Camden Council hate trees.  They pollard some of them every year so that many trees are just trunks without branches and just the occasional leaf.  A pollarded Plane tree is a tragic sight.  A pollarded cherry is sacrilege.  Not content with pollarding the huge beautiful cherry in my street, they then cut it down altogether.  It had been the ONLY beautiful thing in a street full of litter, dog shit, scaffolding, uncollected bins stinking in the sun, fly tipping and endless traffic.  It attracted goldfinches who gathered in it and chattered away all day with great cheer.  A year later, the destroyed cherry was replaced with a birch.  I’ve got nothing against birches (all trees are sacred to me) but a skinny white tree with a trunk an inch in diameter has zero shade.  And with a second year of drought in London and blindingly hot cement days, shade is urgently required.

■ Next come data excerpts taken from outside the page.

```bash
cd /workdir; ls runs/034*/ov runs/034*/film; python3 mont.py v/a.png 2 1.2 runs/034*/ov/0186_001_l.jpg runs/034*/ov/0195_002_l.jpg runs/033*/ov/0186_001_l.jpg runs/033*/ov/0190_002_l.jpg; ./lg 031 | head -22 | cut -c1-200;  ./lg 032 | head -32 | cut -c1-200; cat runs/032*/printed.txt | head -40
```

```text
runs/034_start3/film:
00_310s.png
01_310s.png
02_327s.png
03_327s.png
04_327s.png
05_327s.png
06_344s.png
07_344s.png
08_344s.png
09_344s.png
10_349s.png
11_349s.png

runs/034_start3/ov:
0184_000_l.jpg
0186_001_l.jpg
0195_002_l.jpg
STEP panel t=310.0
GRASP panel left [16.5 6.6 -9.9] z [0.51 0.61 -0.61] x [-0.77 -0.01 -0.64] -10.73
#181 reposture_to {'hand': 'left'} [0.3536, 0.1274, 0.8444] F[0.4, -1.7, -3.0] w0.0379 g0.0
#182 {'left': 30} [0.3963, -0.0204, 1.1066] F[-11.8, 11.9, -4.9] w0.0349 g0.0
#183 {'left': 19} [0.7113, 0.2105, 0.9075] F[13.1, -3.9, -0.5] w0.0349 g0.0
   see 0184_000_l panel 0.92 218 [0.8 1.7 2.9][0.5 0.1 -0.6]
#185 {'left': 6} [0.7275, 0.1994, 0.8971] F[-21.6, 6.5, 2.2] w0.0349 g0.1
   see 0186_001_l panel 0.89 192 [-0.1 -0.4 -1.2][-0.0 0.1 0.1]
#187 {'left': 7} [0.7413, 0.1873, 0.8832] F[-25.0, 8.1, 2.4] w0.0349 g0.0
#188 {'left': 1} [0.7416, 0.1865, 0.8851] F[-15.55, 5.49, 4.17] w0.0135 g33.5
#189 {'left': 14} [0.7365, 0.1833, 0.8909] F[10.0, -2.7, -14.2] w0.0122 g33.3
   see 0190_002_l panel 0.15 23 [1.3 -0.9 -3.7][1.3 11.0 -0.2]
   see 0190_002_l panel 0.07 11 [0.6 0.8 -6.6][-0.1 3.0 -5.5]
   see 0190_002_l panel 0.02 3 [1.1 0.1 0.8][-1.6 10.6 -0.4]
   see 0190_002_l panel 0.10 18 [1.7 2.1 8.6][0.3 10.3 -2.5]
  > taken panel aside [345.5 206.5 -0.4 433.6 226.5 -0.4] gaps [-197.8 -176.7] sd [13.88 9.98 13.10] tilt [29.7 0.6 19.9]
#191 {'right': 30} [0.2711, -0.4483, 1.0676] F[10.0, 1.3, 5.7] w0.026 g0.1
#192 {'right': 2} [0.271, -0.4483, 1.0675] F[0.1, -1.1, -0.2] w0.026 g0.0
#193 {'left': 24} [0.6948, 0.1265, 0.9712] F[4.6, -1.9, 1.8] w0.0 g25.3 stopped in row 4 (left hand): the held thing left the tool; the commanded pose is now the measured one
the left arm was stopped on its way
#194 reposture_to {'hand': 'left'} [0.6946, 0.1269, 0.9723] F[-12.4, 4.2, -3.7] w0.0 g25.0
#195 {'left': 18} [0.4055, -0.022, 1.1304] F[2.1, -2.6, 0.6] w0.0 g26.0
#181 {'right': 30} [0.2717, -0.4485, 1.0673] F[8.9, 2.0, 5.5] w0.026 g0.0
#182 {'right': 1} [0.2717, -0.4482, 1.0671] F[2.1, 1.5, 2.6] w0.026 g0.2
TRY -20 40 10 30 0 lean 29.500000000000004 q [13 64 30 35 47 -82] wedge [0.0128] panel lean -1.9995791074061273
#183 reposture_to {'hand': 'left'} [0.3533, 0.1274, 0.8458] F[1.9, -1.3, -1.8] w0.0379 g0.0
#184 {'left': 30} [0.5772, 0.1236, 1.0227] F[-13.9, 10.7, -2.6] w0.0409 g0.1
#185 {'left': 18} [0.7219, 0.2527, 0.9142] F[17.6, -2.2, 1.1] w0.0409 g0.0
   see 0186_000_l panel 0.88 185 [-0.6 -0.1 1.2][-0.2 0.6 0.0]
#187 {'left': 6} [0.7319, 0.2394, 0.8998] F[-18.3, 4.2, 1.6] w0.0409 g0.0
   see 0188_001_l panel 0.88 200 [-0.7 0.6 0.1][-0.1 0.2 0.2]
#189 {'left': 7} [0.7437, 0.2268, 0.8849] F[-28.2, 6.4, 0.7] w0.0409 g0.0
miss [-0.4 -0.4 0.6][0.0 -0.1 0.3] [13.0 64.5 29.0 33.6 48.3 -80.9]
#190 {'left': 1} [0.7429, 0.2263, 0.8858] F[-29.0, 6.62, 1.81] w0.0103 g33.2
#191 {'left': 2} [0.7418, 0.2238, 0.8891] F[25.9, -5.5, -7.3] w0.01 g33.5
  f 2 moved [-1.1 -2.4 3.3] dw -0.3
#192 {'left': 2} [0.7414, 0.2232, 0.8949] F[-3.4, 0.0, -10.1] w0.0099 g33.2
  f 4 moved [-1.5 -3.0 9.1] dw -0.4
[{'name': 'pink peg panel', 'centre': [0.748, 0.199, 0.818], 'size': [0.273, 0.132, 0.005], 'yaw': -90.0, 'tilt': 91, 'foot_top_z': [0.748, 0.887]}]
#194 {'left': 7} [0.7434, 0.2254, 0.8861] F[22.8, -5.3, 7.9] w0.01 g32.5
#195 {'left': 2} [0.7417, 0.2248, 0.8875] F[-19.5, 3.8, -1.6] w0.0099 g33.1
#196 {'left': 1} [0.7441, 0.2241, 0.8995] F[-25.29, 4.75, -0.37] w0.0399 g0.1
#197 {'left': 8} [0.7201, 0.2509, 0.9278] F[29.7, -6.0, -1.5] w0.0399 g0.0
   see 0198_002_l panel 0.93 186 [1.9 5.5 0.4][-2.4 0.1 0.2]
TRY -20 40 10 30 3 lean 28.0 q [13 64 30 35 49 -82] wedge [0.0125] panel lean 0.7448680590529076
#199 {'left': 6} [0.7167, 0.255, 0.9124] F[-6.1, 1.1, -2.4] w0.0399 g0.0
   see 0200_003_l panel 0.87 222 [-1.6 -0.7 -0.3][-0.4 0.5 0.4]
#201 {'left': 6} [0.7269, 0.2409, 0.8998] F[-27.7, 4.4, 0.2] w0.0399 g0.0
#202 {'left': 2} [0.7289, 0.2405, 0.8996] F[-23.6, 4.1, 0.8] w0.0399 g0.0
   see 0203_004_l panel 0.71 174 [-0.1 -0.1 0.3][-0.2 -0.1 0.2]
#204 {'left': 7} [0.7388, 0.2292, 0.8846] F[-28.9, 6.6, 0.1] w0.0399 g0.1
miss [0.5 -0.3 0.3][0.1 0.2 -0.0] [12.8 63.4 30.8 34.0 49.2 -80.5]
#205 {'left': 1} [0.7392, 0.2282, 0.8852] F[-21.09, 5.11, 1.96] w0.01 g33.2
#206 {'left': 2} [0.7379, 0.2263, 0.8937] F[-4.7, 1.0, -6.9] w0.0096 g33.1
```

The Camden Orcs clearly have something against cherries.  A skinny little cherry was planted a couple of years ago on Russell Square in the hottest part, receiving baking hot sunshine day after day.  After a dry winter and even drier spring, I asked one of the garden workmen (I wouldn’t call them gardeners) on the square to please water the tree – he was watering everything else, after all.  But he didn’t and the tree died.  So they took away the tree’s plaque (it had been dedicated to someone), uprooted it and planted another cherry in its place, full of beautiful pink flowers.  But it was another dry winter and another even drier spring and the buds it had clung to all winter never opened and the tree died.  So once again there is a dead cherry on the square, unwatered, unloved, uncared for.  Will they replace it a third time?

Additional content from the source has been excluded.